Review: The Hired Girl by Laura Amy Schlitz

by Kathleen
Published: Last Updated on

In 1911, fourteen year-old Joan Skraggs finds herself trapped at home on a run-down farm, working tirelessly for her cruel father. He pulls her from school and requires her, “an ox of a girl” and “ugly” in his estimation, to mend, cook, iron and scour for him and her brothers without any hope for a brighter future or personal reward.

Emboldened by both a visit from a beloved former teacher and the discovery of a surprise legacy from her deceased mother, Joan executes an escape to the big city of Baltimore with the aim of becoming a “hired girl,” a housemaid for a well-to-do family.  Lucky for her, she’s plucked from a park bench by just the right advocate, Solomon Rosenbach, the son of a department store owner whose family is looking for a servant to assist their aging and cantankerous housekeeper, Malka.

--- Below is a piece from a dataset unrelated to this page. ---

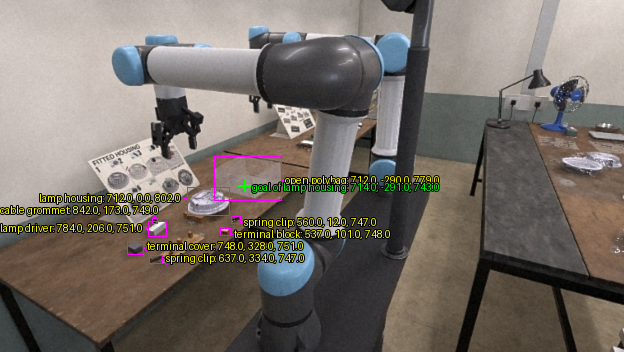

I’ll cut to the chase and tell you that I flat-out loved this book.  It’s in the vein of the Brontë classic, Jane Eyre, which author Laura Amy Schlitz references many times in the narrative. Joan engages in a journey of self-discovery. She consistently evaluates her personal values and compares herself to romantic heroines – the girls in the novels she reads late at night in Mr. Rosenbach’s personal library.  “I believe ladies should vote and be doctors and maybe even be president,” Joan pronounces, “but they should stay tidy and not perspire.” The Rosenbach library and the conversations she has there with her employer also open a world of knowledge to Joan about literature, religion, Anti-Semitisim, and class differences. Although she’s devoted to her job, she doesn’t plan to stay. “The truth is,” Joan says, “most of the time I don’t think of myself as the hired girl. I think of myself as a somebody disguised as the hired girl. After all, I’m not going to be a servant all my life. It’s temporary.”

Her ambition begs trouble, of course, as cleaning house will never satisfy her bright mind and desire for romance. “Nothing interesting ever happens to me,” she laments, “because that is not my destiny.”  While she may believe this to be the case, she’s continually drawn to excitement. She falls in love with art and opera, revels in spending her own money at the Rosenbachs’ department store, and fosters an ill-advised romantic connection that could jeopardize her position.

Schlitz writes with compassion and humor, bringing Joan to life through her diary entries, which is how we come to know her story. Joan (“a real Joan,” says a key character, comparing her to Joan of Arc, “full of imagination and the spirit of revolt”) won a place in my heart with her charming naiveté and guileless wit.  Although I found this 2015 book in the children’s section of my local library, it’s got wide appeal: teens and adults, especially those with a penchant for 19th century British and American lit, will fall quickly in love. 

You’ll like it if: You love a novel that investigates the inner life.

Maybe not so much if: Historical plucky girls and their daily dramas aren’t your thing.